Propsteikirche is the common name of a church in Dortmund, North Rhine-Westphalia, Germany, the only Catholic church in the city centre. The full name is Propsteikirche St. Johannes Baptist Dortmund. It was built from 1331 as the abbey church of a Dominican monastery. Consecrated in 1458, it features a late-Gothic high altar by Derick Baegert which shows the oldest depiction of Dortmund.

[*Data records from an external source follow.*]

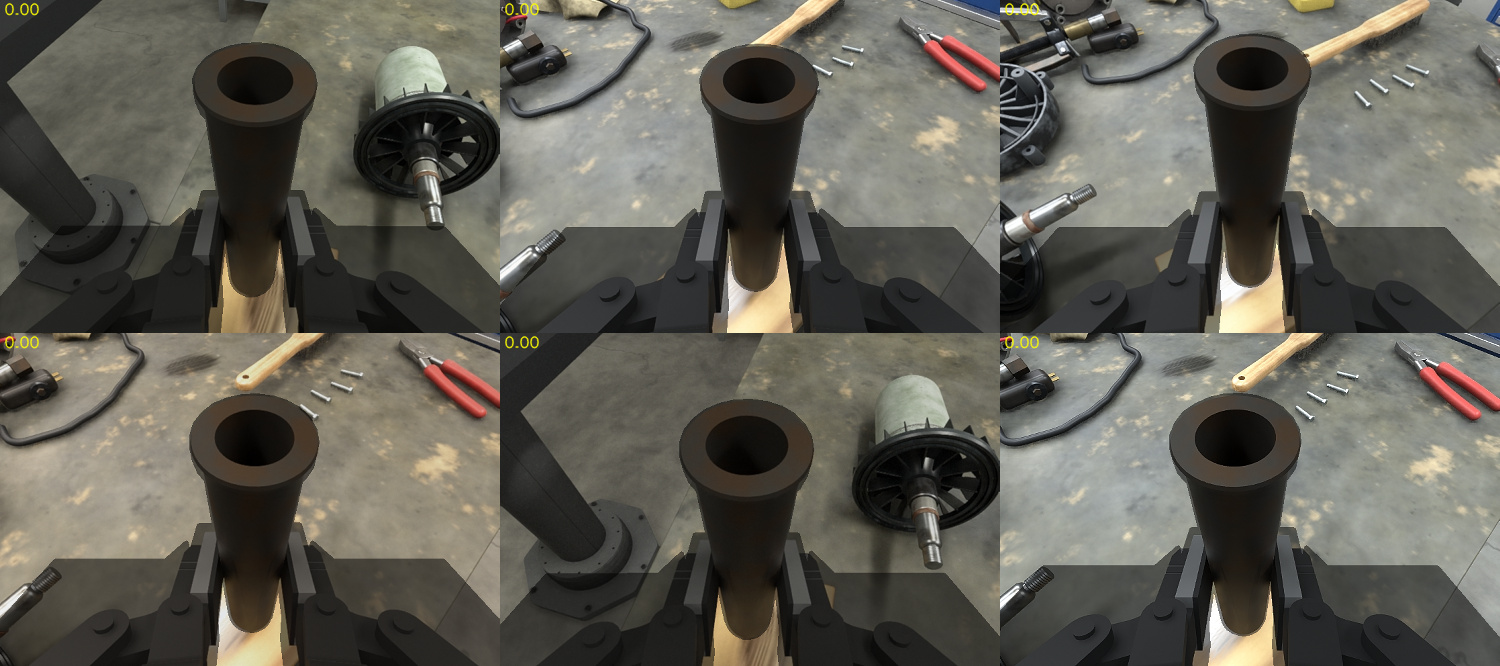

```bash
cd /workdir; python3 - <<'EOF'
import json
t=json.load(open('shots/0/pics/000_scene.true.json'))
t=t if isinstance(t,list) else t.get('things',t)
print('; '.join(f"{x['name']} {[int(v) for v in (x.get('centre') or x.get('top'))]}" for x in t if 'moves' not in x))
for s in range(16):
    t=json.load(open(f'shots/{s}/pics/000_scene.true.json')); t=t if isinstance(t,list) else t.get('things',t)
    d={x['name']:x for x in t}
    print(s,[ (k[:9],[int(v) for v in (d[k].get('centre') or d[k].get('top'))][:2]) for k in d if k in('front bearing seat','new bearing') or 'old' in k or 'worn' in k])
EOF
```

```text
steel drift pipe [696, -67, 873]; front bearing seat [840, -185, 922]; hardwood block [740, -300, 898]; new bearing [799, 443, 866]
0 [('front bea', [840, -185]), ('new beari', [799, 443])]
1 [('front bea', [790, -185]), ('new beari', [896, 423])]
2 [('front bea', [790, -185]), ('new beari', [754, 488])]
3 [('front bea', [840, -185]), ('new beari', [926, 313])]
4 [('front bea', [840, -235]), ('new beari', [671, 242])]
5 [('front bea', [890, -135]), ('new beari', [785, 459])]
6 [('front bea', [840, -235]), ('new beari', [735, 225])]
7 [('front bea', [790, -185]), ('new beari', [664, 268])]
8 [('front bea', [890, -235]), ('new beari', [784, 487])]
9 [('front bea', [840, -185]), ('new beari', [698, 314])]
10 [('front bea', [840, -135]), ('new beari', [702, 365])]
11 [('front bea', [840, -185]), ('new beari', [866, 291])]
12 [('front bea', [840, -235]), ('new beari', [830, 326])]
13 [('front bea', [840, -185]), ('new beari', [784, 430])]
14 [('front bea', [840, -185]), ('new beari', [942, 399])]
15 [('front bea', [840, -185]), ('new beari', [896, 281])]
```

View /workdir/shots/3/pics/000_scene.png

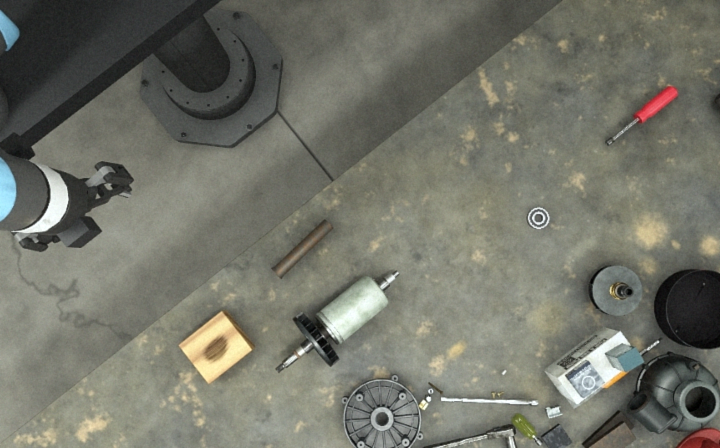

The church became the first Catholic church in Dortmund after the Reformation, a Propsteikirche from 1859. Destroyed in World War II, it was rebuilt until 1966. Its organ, built in 1988, makes it a concert venue.

== History ==
A Dominican abbey was founded in Dortmund in 1330, and a first abbey church was built from 1331 to 1353, consecrated in 1354, dedicated to John the Baptist. It was soon expanded to a Gothic hall church, begun in 1404 and consecrated in 1458. The church of a mendicant order, it was mainly a place for prayer and built simple and without a steeple. The abbey was dissolved during the secularization in 1816. The church became the first Catholic parish church in Dortmund after the Reformation in 1819. It was promoted to a Provost church in 1859. The former abbey buildings were used to house the priest and as school buildings.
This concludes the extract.